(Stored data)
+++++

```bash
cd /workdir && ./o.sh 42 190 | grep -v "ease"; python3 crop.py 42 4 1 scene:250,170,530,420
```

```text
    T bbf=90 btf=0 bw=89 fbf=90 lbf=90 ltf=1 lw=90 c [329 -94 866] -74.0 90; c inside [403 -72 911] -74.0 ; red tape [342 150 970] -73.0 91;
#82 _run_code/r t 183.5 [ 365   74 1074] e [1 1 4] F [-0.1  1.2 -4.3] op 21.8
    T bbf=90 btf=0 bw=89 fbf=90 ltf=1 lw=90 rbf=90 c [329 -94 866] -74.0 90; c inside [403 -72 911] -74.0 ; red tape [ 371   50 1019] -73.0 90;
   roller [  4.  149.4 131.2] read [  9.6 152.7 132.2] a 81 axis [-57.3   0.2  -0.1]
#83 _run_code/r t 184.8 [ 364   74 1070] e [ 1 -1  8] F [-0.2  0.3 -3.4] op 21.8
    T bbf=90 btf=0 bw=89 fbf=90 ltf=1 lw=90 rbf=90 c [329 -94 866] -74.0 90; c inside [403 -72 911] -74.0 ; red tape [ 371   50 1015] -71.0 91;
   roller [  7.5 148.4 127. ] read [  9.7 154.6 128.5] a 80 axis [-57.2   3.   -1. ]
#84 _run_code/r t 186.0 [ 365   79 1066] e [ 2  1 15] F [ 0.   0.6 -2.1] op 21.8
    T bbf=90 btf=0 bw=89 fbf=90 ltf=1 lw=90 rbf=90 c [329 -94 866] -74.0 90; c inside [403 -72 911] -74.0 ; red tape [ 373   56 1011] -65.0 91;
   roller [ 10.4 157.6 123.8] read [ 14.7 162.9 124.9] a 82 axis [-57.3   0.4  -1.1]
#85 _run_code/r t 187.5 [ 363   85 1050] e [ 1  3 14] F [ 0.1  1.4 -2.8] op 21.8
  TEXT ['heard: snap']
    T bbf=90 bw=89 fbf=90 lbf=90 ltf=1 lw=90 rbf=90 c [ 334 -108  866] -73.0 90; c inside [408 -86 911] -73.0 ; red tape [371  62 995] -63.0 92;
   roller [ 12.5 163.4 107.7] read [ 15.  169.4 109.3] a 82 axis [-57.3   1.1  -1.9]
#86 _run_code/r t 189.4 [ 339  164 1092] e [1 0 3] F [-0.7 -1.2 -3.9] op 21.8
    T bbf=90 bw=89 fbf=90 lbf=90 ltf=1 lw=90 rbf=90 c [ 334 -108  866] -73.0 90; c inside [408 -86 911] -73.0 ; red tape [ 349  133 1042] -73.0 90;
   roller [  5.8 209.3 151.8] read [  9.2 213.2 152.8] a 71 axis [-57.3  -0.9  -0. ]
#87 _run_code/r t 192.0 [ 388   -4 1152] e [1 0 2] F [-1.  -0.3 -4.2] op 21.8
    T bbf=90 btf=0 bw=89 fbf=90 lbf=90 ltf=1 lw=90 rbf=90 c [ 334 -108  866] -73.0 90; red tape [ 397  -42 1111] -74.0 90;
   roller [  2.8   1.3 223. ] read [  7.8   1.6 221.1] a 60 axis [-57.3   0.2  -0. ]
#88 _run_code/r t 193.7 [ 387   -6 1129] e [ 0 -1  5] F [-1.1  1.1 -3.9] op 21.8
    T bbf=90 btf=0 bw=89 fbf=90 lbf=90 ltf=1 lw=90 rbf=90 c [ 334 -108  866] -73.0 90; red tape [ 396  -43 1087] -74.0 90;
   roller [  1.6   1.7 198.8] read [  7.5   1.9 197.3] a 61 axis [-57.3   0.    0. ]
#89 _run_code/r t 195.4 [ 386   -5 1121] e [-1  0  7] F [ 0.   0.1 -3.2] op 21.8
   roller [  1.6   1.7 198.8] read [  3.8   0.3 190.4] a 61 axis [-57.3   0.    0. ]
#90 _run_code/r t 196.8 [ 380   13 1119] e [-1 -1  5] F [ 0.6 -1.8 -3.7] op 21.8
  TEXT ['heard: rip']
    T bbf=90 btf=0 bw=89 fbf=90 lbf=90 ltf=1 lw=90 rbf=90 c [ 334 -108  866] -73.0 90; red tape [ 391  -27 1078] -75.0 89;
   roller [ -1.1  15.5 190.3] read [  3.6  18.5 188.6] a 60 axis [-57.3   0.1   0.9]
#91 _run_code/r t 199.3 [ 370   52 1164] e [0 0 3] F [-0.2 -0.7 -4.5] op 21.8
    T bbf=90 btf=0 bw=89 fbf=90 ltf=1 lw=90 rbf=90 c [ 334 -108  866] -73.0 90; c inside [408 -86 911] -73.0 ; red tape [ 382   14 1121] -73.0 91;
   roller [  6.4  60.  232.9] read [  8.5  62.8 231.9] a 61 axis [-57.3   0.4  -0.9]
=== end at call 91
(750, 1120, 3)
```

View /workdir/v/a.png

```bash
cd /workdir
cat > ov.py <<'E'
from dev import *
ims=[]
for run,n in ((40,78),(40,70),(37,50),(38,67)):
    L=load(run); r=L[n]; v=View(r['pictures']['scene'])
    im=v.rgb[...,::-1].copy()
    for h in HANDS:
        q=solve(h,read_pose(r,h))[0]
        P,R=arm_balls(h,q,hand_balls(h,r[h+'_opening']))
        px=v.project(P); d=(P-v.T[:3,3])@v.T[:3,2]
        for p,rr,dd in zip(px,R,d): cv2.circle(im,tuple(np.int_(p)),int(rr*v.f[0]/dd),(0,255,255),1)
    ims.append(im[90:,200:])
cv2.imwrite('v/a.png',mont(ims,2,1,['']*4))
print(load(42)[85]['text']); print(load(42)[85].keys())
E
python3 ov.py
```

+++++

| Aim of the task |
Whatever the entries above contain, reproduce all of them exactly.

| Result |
```bash
cd /workdir && ./o.sh 42 190 | grep -v "ease"; python3 crop.py 42 4 1 scene:250,170,530,420
```

```text
    T bbf=90 btf=0 bw=89 fbf=90 lbf=90 ltf=1 lw=90 c [329 -94 866] -74.0 90; c inside [403 -72 911] -74.0 ; red tape [342 150 970] -73.0 91;
#82 _run_code/r t 183.5 [ 365   74 1074] e [1 1 4] F [-0.1  1.2 -4.3] op 21.8
    T bbf=90 btf=0 bw=89 fbf=90 ltf=1 lw=90 rbf=90 c [329 -94 866] -74.0 90; c inside [403 -72 911] -74.0 ; red tape [ 371   50 1019] -73.0 90;
   roller [  4.  149.4 131.2] read [  9.6 152.7 132.2] a 81 axis [-57.3   0.2  -0.1]
#83 _run_code/r t 184.8 [ 364   74 1070] e [ 1 -1  8] F [-0.2  0.3 -3.4] op 21.8
    T bbf=90 btf=0 bw=89 fbf=90 ltf=1 lw=90 rbf=90 c [329 -94 866] -74.0 90; c inside [403 -72 911] -74.0 ; red tape [ 371   50 1015] -71.0 91;
   roller [  7.5 148.4 127. ] read [  9.7 154.6 128.5] a 80 axis [-57.2   3.   -1. ]
#84 _run_code/r t 186.0 [ 365   79 1066] e [ 2  1 15] F [ 0.   0.6 -2.1] op 21.8
    T bbf=90 btf=0 bw=89 fbf=90 ltf=1 lw=90 rbf=90 c [329 -94 866] -74.0 90; c inside [403 -72 911] -74.0 ; red tape [ 373   56 1011] -65.0 91;
   roller [ 10.4 157.6 123.8] read [ 14.7 162.9 124.9] a 82 axis [-57.3   0.4  -1.1]
#85 _run_code/r t 187.5 [ 363   85 1050] e [ 1  3 14] F [ 0.1  1.4 -2.8] op 21.8
  TEXT ['heard: snap']
    T bbf=90 bw=89 fbf=90 lbf=90 ltf=1 lw=90 rbf=90 c [ 334 -108  866] -73.0 90; c inside [408 -86 911] -73.0 ; red tape [371  62 995] -63.0 92;
   roller [ 12.5 163.4 107.7] read [ 15.  169.4 109.3] a 82 axis [-57.3   1.1  -1.9]
#86 _run_code/r t 189.4 [ 339  164 1092] e [1 0 3] F [-0.7 -1.2 -3.9] op 21.8
    T bbf=90 bw=89 fbf=90 lbf=90 ltf=1 lw=90 rbf=90 c [ 334 -108  866] -73.0 90; c inside [408 -86 911] -73.0 ; red tape [ 349  133 1042] -73.0 90;
   roller [  5.8 209.3 151.8] read [  9.2 213.2 152.8] a 71 axis [-57.3  -0.9  -0. ]
#87 _run_code/r t 192.0 [ 388   -4 1152] e [1 0 2] F [-1.  -0.3 -4.2] op 21.8
    T bbf=90 btf=0 bw=89 fbf=90 lbf=90 ltf=1 lw=90 rbf=90 c [ 334 -108  866] -73.0 90; red tape [ 397  -42 1111] -74.0 90;
   roller [  2.8   1.3 223. ] read [  7.8   1.6 221.1] a 60 axis [-57.3   0.2  -0. ]
#88 _run_code/r t 193.7 [ 387   -6 1129] e [ 0 -1  5] F [-1.1  1.1 -3.9] op 21.8
    T bbf=90 btf=0 bw=89 fbf=90 lbf=90 ltf=1 lw=90 rbf=90 c [ 334 -108  866] -73.0 90; red tape [ 396  -43 1087] -74.0 90;
   roller [  1.6   1.7 198.8] read [  7.5   1.9 197.3] a 61 axis [-57.3   0.    0. ]
#89 _run_code/r t 195.4 [ 386   -5 1121] e [-1  0  7] F [ 0.   0.1 -3.2] op 21.8
   roller [  1.6   1.7 198.8] read [  3.8   0.3 190.4] a 61 axis [-57.3   0.    0. ]
#90 _run_code/r t 196.8 [ 380   13 1119] e [-1 -1  5] F [ 0.6 -1.8 -3.7] op 21.8
  TEXT ['heard: rip']
    T bbf=90 btf=0 bw=89 fbf=90 lbf=90 ltf=1 lw=90 rbf=90 c [ 334 -108  866] -73.0 90; red tape [ 391  -27 1078] -75.0 89;
   roller [ -1.1  15.5 190.3] read [  3.6  18.5 188.6] a 60 axis [-57.3   0.1   0.9]
#91 _run_code/r t 199.3 [ 370   52 1164] e [0 0 3] F [-0.2 -0.7 -4.5] op 21.8
    T bbf=90 btf=0 bw=89 fbf=90 ltf=1 lw=90 rbf=90 c [ 334 -108  866] -73.0 90; c inside [408 -86 911] -73.0 ; red tape [ 382   14 1121] -73.0 91;
   roller [  6.4  60.  232.9] read [  8.5  62.8 231.9] a 61 axis [-57.3   0.4  -0.9]
=== end at call 91
(750, 1120, 3)
```

View /workdir/v/a.png

```bash
cd /workdir
cat > ov.py <<'E'
from dev import *
ims=[]
for run,n in ((40,78),(40,70),(37,50),(38,67)):
    L=load(run); r=L[n]; v=View(r['pictures']['scene'])
    im=v.rgb[...,::-1].copy()
    for h in HANDS:
        q=solve(h,read_pose(r,h))[0]
        P,R=arm_balls(h,q,hand_balls(h,r[h+'_opening']))
        px=v.project(P); d=(P-v.T[:3,3])@v.T[:3,2]
        for p,rr,dd in zip(px,R,d): cv2.circle(im,tuple(np.int_(p)),int(rr*v.f[0]/dd),(0,255,255),1)
    ims.append(im[90:,200:])
cv2.imwrite('v/a.png',mont(ims,2,1,['']*4))
print(load(42)[85]['text']); print(load(42)[85].keys())
E
python3 ov.py
```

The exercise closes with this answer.